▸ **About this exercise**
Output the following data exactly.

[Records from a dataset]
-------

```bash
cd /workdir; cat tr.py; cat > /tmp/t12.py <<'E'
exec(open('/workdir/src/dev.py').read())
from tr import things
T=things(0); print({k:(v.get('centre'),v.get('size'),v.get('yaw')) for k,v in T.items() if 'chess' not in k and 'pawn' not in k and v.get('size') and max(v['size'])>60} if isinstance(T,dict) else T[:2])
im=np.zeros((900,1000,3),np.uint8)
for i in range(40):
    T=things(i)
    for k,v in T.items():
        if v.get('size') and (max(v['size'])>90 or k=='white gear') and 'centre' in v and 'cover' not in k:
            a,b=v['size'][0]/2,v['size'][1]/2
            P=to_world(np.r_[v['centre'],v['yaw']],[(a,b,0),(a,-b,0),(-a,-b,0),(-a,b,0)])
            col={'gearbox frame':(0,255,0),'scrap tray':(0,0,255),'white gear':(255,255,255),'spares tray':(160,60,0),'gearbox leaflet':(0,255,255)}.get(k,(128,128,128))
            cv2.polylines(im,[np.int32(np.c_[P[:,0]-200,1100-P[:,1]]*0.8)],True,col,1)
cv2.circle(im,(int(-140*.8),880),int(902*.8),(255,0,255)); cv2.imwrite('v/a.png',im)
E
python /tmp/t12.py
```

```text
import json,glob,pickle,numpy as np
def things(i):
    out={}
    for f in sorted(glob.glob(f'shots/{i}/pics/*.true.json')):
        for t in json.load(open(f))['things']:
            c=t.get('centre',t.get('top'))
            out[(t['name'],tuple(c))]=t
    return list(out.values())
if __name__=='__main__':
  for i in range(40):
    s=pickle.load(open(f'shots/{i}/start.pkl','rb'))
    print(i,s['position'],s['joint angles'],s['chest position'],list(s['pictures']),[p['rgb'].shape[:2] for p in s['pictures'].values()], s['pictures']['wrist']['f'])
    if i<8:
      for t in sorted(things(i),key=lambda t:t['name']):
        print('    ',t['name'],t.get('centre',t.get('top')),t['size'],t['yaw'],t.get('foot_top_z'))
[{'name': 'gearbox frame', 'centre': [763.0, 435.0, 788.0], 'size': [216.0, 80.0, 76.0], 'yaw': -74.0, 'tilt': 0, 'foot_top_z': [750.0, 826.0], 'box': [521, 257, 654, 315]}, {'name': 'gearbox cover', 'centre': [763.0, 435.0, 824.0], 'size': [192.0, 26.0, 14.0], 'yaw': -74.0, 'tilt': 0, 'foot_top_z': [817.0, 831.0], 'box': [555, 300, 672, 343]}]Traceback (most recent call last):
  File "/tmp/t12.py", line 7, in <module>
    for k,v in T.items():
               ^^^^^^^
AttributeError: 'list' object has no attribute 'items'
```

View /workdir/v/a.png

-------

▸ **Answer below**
```bash
cd /workdir; cat tr.py; cat > /tmp/t12.py <<'E'
exec(open('/workdir/src/dev.py').read())
from tr import things
T=things(0); print({k:(v.get('centre'),v.get('size'),v.get('yaw')) for k,v in T.items() if 'chess' not in k and 'pawn' not in k and v.get('size') and max(v['size'])>60} if isinstance(T,dict) else T[:2])
im=np.zeros((900,1000,3),np.uint8)
for i in range(40):
    T=things(i)
    for k,v in T.items():
        if v.get('size') and (max(v['size'])>90 or k=='white gear') and 'centre' in v and 'cover' not in k:
            a,b=v['size'][0]/2,v['size'][1]/2
            P=to_world(np.r_[v['centre'],v['yaw']],[(a,b,0),(a,-b,0),(-a,-b,0),(-a,b,0)])
            col={'gearbox frame':(0,255,0),'scrap tray':(0,0,255),'white gear':(255,255,255),'spares tray':(160,60,0),'gearbox leaflet':(0,255,255)}.get(k,(128,128,128))
            cv2.polylines(im,[np.int32(np.c_[P[:,0]-200,1100-P[:,1]]*0.8)],True,col,1)
cv2.circle(im,(int(-140*.8),880),int(902*.8),(255,0,255)); cv2.imwrite('v/a.png',im)
E
python /tmp/t12.py
```

```text
import json,glob,pickle,numpy as np
def things(i):
    out={}
    for f in sorted(glob.glob(f'shots/{i}/pics/*.true.json')):
        for t in json.load(open(f))['things']:
            c=t.get('centre',t.get('top'))
            out[(t['name'],tuple(c))]=t
    return list(out.values())
if __name__=='__main__':
  for i in range(40):
    s=pickle.load(open(f'shots/{i}/start.pkl','rb'))
    print(i,s['position'],s['joint angles'],s['chest position'],list(s['pictures']),[p['rgb'].shape[:2] for p in s['pictures'].values()], s['pictures']['wrist']['f'])
    if i<8:
      for t in sorted(things(i),key=lambda t:t['name']):
        print('    ',t['name'],t.get('centre',t.get('top')),t['size'],t['yaw'],t.get('foot_top_z'))
[{'name': 'gearbox frame', 'centre': [763.0, 435.0, 788.0], 'size': [216.0, 80.0, 76.0], 'yaw': -74.0, 'tilt': 0, 'foot_top_z': [750.0, 826.0], 'box': [521, 257, 654, 315]}, {'name': 'gearbox cover', 'centre': [763.0, 435.0, 824.0], 'size': [192.0, 26.0, 14.0], 'yaw': -74.0, 'tilt': 0, 'foot_top_z': [817.0, 831.0], 'box': [555, 300, 672, 343]}]Traceback (most recent call last):
  File "/tmp/t12.py", line 7, in <module>
    for k,v in T.items():
               ^^^^^^^
AttributeError: 'list' object has no attribute 'items'
```

View /workdir/v/a.png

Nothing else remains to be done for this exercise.